5. South African match fixing

In 2000, Hansie Cronje led his South African team a tour of India. On April 7th of that year, Delhi police formally charged Cronje with fixing ODI’s in March for money. At the time these charges were made public, the South African board, players and media supported Cronje’s plea of innocence. However, four days later, the board sacked Cronje as he revealed to them he wasn’t being entirely honest.

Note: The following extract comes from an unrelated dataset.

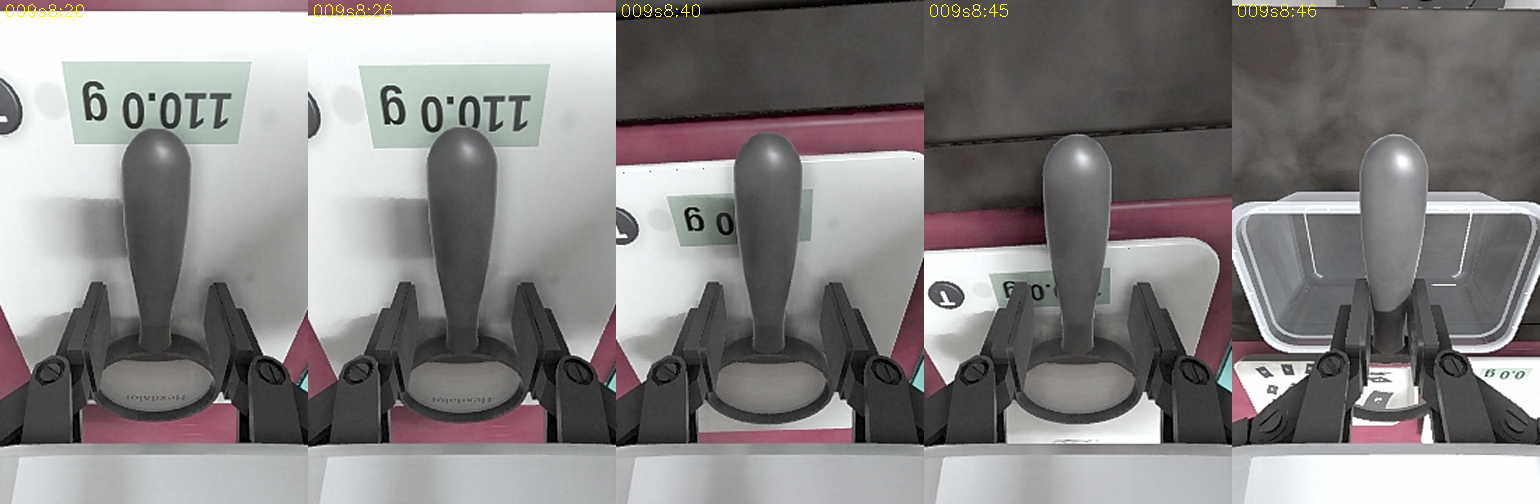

Cronje’s fate was effectively sealed on June 8th, when fellow player Herschelle Gibbs publicly confessed he had accepted an offer from Cronje to perform poorly in return for $15,000. This confession led to a chain reaction of further confessions. Henry Williams, Pieter Strydom, Mark Boucher, Lance Klusener and Jacques Kallis all testified that Cronje approached them and offered money to fix a match. Gibbs and Williams were banned for six months, the rest acquitted. Cronje was banned for life by the South African cricket board. On June 1st 2002, Cronje was killed in a plane crash which after an inquest, revealed the cause of death was pilot negligence. It remains unknown to this day whether Cronje was murdered or not, with conspiracies flying around that a betting syndicate was behind his death.

This incident opened up a major door in cricket. Despite cricketers’ salaries increasing constantly, corruption in cricket remains a big issue which needs to be combated. Since 2000, allegations of match fixing and now spot fixing, are being thrown about. The ICC, cricket boards, players, supporters and the contemporary media acknowledge that still today, bookmakers and syndicates are active in their attempts to fix the sport of cricket.